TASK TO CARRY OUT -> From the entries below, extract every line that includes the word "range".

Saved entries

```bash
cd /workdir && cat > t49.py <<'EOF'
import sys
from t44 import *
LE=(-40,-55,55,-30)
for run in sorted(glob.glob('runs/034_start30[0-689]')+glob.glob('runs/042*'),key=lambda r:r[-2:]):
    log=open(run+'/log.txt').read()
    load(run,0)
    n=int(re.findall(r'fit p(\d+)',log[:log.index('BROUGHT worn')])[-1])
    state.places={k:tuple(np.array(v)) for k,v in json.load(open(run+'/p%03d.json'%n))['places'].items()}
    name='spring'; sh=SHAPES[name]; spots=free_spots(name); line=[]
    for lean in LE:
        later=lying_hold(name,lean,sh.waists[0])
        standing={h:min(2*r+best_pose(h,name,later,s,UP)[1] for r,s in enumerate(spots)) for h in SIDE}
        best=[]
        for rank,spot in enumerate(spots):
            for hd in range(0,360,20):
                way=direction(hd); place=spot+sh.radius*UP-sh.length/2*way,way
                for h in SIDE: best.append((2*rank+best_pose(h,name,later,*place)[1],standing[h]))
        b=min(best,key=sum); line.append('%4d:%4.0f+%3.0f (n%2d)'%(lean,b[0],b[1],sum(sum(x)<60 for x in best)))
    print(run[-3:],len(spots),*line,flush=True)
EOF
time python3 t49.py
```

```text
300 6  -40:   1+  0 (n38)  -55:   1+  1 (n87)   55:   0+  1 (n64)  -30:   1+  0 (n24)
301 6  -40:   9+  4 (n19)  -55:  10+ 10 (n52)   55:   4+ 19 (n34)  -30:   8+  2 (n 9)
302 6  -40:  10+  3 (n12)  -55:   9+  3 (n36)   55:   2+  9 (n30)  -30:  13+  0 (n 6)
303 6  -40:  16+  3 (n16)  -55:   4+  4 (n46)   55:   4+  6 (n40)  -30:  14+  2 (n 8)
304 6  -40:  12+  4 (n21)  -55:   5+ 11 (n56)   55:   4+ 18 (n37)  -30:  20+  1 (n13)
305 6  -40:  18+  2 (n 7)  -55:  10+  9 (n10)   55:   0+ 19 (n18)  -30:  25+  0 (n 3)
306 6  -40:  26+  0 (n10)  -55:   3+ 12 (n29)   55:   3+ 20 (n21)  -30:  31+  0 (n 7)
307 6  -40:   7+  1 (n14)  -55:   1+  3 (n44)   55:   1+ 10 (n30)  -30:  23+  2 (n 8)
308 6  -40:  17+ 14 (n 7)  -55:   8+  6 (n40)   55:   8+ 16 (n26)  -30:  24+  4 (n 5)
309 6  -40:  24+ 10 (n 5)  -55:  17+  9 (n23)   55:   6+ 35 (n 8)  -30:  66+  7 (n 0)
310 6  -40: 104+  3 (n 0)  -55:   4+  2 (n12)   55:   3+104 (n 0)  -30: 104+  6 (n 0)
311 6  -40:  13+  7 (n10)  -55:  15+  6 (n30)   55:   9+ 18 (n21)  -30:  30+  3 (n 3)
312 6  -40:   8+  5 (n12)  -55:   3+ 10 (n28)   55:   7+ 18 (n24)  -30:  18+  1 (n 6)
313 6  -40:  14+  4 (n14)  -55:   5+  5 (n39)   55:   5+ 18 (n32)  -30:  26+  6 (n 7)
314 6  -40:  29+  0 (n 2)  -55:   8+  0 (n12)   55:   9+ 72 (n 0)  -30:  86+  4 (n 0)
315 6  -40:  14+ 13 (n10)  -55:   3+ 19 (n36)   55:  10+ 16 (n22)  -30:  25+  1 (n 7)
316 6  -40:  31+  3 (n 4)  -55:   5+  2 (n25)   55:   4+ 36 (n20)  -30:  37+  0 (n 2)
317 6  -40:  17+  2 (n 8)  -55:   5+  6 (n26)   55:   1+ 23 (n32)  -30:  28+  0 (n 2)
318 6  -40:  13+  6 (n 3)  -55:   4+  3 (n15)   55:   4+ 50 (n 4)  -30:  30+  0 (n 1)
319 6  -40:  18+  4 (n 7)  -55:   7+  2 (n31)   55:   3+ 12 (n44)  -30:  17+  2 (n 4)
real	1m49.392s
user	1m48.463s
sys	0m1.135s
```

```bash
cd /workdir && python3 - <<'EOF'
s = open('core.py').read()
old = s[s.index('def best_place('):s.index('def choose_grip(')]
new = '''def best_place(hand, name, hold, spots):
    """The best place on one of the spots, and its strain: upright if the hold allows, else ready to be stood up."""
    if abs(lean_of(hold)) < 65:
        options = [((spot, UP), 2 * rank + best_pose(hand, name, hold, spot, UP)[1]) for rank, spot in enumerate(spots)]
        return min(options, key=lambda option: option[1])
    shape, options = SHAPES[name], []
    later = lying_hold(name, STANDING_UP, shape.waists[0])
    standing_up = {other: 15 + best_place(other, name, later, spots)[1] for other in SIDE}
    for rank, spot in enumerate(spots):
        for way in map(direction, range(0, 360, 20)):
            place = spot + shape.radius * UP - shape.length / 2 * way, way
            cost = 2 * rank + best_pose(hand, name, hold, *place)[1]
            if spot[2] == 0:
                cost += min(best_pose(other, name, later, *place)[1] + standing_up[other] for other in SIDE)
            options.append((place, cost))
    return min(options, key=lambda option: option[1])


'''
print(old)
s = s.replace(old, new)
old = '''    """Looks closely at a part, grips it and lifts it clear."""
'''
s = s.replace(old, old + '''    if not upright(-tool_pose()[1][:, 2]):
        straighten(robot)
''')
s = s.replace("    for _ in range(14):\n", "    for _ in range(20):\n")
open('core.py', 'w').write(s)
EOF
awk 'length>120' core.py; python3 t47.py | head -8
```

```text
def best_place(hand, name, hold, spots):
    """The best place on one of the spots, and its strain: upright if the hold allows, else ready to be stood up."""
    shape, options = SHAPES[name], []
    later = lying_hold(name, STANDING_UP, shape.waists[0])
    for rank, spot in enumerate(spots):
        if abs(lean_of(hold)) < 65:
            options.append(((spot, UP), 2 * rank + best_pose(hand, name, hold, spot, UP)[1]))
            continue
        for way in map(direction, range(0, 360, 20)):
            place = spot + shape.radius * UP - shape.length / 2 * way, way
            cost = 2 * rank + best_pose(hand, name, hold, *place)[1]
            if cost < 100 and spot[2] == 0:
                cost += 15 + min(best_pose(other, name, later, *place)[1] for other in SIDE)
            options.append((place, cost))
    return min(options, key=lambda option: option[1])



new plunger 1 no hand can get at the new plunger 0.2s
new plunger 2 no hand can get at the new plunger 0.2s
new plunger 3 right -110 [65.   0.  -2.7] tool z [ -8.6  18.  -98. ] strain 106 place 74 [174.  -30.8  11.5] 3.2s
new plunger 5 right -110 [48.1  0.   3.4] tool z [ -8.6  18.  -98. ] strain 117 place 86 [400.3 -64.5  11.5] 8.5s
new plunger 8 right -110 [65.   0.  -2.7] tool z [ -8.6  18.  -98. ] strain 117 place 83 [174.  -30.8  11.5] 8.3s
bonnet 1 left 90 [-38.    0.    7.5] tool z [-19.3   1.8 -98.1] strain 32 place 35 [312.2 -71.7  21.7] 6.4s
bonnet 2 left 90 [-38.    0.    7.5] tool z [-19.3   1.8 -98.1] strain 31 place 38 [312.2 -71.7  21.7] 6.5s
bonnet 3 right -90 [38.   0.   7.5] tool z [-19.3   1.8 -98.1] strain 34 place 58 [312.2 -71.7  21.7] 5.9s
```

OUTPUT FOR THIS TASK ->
            for hd in range(0,360,20):
        for way in map(direction, range(0, 360, 20)):
s = s.replace("    for _ in range(14):\n", "    for _ in range(20):\n")
        for way in map(direction, range(0, 360, 20)):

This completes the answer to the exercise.